Evaluation of computer-assisted mandibular reconstruction with vascularized iliac crest bone graft compared to conventional surgery: a randomized prospective clinical trial

Abstract

Background: Computer-assisted surgery plays an increasingly important role in mandibular reconstruction, ensuring the best possible masticatory function and aesthetic outcome.

Methods: Twenty patients were randomly assigned to computer-assisted or conventional mandibular reconstruction with vascularized iliac crest bone graft in a prospective study design.Virtual surgical planning was based on preoperative CT-data using specific surgical planning software. A rapid prototyping guide transferred the virtual surgery plan to the operation site. During surgery the transplant ischemic time, reconstruction time, time for shaping the transplant and amount of bone removed were measured. Additionally, the difference in the intercondylar distance before and after surgery was calculated.
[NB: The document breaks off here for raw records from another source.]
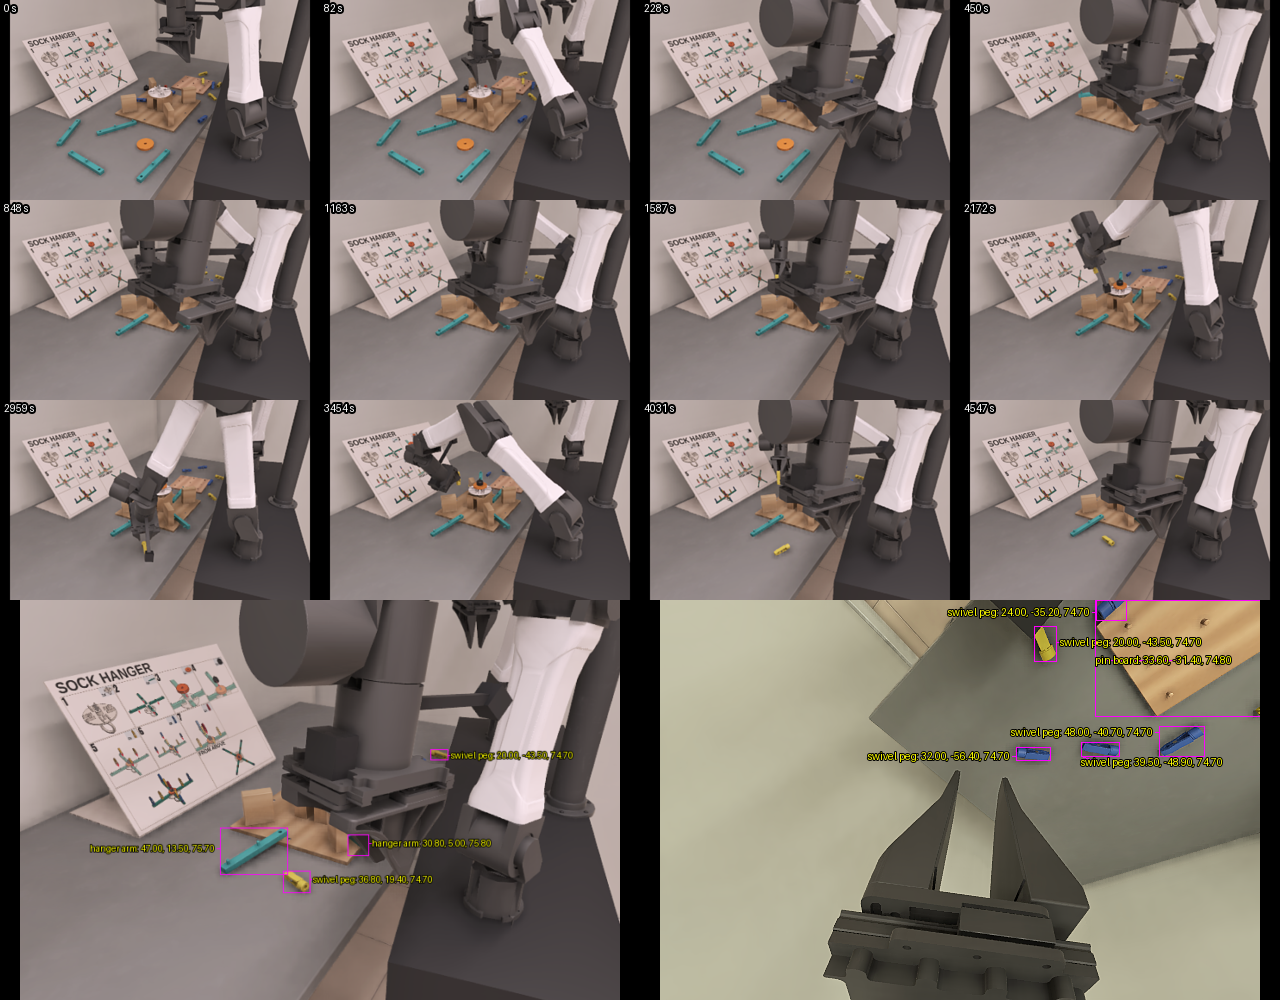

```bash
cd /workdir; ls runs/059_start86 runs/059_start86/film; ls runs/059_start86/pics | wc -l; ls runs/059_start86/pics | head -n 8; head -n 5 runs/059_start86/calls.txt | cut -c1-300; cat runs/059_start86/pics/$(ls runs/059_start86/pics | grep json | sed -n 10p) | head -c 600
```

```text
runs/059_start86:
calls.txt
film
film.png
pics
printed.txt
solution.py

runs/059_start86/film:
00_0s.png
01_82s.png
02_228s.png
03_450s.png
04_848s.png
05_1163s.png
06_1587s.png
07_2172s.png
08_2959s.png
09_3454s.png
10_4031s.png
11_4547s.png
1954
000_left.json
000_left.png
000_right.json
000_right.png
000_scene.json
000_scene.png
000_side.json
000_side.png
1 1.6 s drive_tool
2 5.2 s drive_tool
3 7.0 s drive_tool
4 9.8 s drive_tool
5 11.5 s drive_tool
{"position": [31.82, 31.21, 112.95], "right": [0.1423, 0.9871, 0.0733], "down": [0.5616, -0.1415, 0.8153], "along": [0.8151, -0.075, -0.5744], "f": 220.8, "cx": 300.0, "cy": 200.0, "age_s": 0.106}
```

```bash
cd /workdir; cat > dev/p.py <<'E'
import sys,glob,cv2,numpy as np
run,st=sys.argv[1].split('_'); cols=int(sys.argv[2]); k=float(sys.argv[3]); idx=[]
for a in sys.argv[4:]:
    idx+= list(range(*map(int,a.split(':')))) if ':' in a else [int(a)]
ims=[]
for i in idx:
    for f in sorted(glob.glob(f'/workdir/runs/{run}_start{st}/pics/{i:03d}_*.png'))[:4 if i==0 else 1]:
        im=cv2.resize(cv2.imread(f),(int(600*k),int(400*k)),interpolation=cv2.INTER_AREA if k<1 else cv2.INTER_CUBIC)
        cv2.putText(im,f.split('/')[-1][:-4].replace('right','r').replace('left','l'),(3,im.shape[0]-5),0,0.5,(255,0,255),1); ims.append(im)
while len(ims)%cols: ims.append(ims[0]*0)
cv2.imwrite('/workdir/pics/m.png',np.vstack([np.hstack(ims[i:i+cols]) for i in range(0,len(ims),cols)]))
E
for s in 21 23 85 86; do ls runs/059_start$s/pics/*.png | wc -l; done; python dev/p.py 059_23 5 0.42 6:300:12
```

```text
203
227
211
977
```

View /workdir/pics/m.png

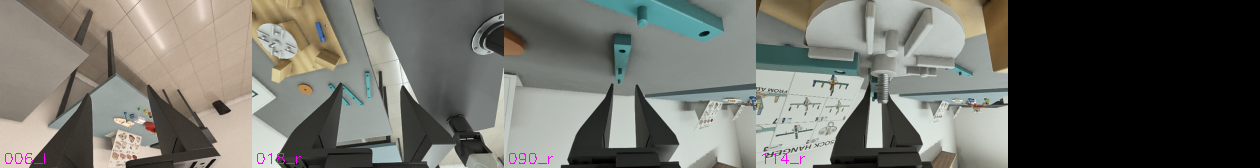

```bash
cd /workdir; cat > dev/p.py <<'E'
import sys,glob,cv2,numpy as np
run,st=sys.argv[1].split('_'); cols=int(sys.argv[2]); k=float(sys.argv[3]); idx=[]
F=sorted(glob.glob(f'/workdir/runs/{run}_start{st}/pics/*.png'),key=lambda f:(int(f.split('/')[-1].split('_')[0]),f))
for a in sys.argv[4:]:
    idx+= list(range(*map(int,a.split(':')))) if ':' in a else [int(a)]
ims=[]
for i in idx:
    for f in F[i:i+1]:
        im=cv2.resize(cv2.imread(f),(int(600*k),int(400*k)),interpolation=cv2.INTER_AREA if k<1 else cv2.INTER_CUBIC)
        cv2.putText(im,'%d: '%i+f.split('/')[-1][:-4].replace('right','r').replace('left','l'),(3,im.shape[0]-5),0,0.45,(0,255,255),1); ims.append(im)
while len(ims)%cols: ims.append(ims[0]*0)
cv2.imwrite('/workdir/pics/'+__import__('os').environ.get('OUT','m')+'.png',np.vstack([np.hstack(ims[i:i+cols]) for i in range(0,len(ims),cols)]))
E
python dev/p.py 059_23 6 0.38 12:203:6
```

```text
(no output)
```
Results: Computer-assisted surgery shortened the time of transplant ischemia (P < 0.005) and defect reconstruction (P < 0.001) compared to conventional surgery. The time to saw and shape the transplant at the donor site was shorter using conventional surgery (P < 0.005); therefore, the overall time for surgery didn't change (P = 0.527). In the computer-assisted group, the amount of bone harvested equaled the defect size, whereas the transplant size in the conventional group exceeded the defect site by 16.8 ± 5.6 mm (P < 0.001) on average. The intercondylar distance before compared to after surgery was less affected in the computer-assisted than in the conventional group (P < 0.001).

Conclusions: The presented study shows that computer-assisted surgery can help reduce the time for mandibular defect reconstruction and consequently the transplant ischemic time. In the computer-assisted group, the iliac crest donor site defect was downsized and the postoperative condyle position was less altered, reducing possible risks of postoperative complications and donor site morbidity.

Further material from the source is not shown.